It’s a very big problem in a swing state that’s central to his Rust Belt path to victory. Four years ago, Trump became the first Republican presidential candidate since 1988 to carry Pennsylvania, in part by winning older and suburban voters, as well as blue-collar white workers in ancestrally Democratic areas. Now, with less than 100 days till Election Day, surveys show those voters are eyeing something different yet again. [...]
“Joe Biden — his party is not in power — so just by definition, he’s the candidate of change. That’s a huge advantage,” said Democratic Sen. Bob Casey. “No matter what Hillary Clinton did with her campaign schedule, she was running after eight years of a Democratic president. So when you’re running after eight years of your party, you are not the change candidate.”

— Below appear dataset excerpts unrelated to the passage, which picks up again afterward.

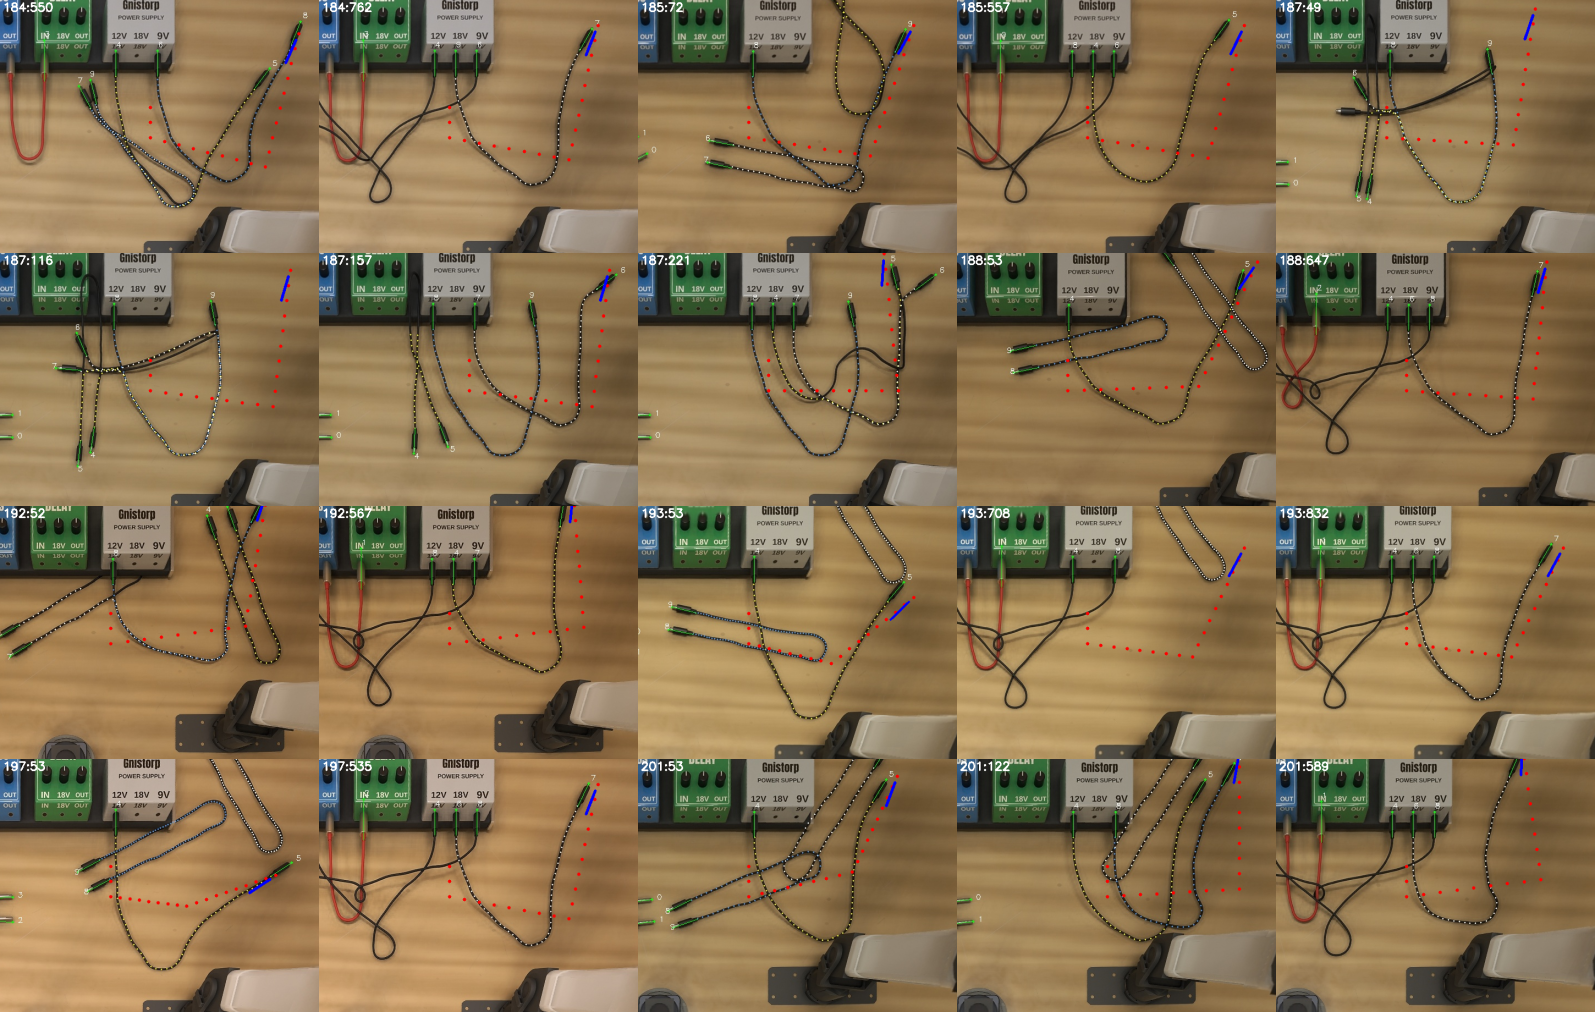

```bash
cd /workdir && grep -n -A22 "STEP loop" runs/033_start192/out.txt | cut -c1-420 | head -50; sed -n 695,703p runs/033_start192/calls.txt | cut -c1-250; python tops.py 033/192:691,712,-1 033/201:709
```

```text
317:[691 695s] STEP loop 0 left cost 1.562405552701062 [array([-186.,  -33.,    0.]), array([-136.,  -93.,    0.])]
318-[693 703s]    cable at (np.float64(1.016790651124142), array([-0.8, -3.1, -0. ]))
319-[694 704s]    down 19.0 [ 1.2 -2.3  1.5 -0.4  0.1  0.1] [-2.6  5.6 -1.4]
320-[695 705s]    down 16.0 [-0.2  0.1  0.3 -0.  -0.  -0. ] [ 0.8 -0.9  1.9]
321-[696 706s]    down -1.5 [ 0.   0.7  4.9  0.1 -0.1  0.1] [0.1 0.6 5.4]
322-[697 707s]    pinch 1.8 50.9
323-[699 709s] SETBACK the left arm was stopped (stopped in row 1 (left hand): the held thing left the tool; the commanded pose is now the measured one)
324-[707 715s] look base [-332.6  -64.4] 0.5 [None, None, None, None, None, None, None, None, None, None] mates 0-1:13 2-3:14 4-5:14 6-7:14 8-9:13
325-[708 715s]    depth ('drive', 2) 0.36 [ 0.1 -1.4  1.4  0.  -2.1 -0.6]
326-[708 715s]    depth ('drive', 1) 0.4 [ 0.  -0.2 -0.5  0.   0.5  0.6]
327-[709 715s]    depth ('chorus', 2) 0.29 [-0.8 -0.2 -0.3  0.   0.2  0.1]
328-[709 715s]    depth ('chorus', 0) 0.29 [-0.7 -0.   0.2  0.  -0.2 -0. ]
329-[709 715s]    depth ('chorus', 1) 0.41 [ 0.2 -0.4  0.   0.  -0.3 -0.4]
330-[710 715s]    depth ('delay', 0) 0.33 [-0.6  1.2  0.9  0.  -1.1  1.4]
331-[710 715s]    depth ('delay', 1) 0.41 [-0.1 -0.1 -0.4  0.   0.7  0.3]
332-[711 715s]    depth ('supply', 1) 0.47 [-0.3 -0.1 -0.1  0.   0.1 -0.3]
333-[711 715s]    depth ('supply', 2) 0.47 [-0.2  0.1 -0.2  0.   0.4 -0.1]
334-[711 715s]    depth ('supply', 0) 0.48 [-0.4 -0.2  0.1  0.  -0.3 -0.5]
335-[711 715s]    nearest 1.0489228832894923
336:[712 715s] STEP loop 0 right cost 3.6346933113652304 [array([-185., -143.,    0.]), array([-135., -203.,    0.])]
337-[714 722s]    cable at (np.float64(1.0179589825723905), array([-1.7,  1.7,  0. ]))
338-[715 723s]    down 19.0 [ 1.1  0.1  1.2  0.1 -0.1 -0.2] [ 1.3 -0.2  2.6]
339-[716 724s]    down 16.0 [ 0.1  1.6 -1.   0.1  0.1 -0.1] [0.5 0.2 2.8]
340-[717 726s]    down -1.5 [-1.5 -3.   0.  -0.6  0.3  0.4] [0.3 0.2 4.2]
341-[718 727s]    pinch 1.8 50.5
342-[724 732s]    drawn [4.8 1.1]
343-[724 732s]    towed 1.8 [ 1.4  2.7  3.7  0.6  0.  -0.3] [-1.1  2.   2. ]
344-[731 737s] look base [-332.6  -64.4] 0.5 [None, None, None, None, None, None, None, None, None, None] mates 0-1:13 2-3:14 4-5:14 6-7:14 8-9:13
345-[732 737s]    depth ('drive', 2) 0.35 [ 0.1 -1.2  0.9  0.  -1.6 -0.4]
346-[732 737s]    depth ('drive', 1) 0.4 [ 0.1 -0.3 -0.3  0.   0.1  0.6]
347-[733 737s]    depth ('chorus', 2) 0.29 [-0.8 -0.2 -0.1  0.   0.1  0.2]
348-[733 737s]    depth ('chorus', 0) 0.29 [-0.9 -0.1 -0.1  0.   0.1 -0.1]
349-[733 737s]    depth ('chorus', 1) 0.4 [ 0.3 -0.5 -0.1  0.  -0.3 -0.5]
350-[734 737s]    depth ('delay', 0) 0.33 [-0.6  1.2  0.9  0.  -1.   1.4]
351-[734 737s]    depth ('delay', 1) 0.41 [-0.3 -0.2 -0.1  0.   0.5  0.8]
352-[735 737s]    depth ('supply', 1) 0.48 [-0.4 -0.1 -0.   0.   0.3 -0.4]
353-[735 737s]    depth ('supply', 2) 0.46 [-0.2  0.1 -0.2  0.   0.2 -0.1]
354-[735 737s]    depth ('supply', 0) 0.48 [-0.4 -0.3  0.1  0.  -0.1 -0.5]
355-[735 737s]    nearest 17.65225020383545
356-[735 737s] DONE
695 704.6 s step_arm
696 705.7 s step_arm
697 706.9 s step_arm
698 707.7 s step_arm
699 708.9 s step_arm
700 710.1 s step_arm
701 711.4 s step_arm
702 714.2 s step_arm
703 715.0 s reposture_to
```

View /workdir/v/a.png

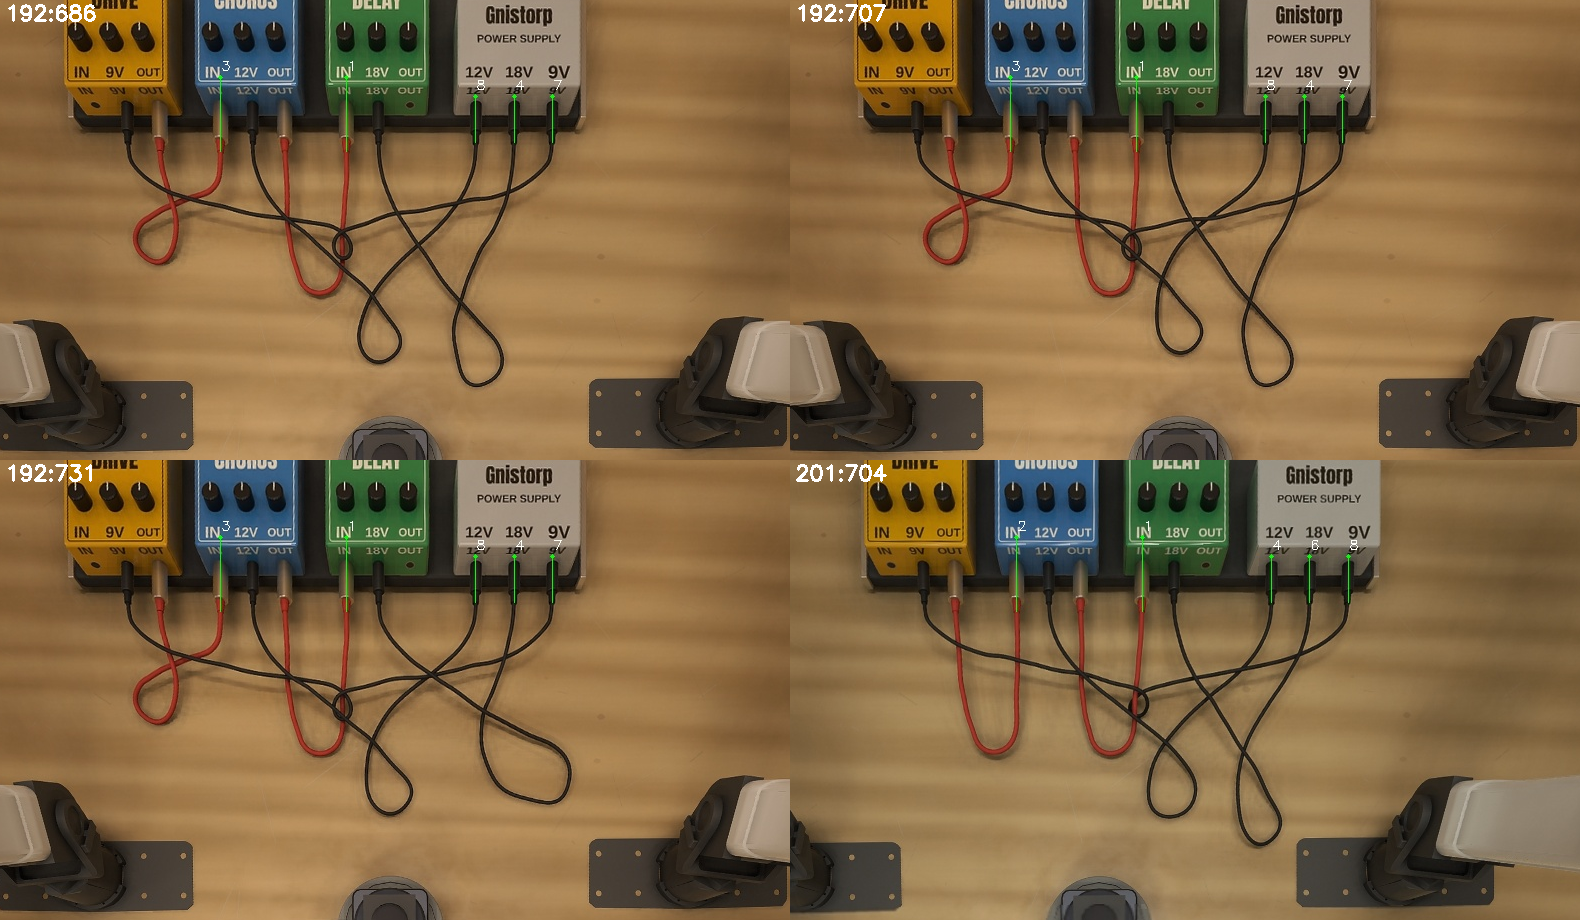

Democratic elected officials, party leaders and strategists in Pennsylvania said that Biden is ahead because of Trump’s mishandling of Covid-19 — which is particularly risky to seniors — as well as his broken campaign promises to workers about spending big on infrastructure and rewriting trade deals to benefit them. They believe voters like Biden because he is known as someone who can work across the aisle to solve the nation’s problems. [...]
In a call with reporters last month, Trump campaign manager Bill Stepien touted the fact that Republicans have registered more voters than Democrats in Pennsylvania — about five times as many — since 2016. The team said it is working to identify first-time or infrequent voters who support Trump, something it successfully did in 2016.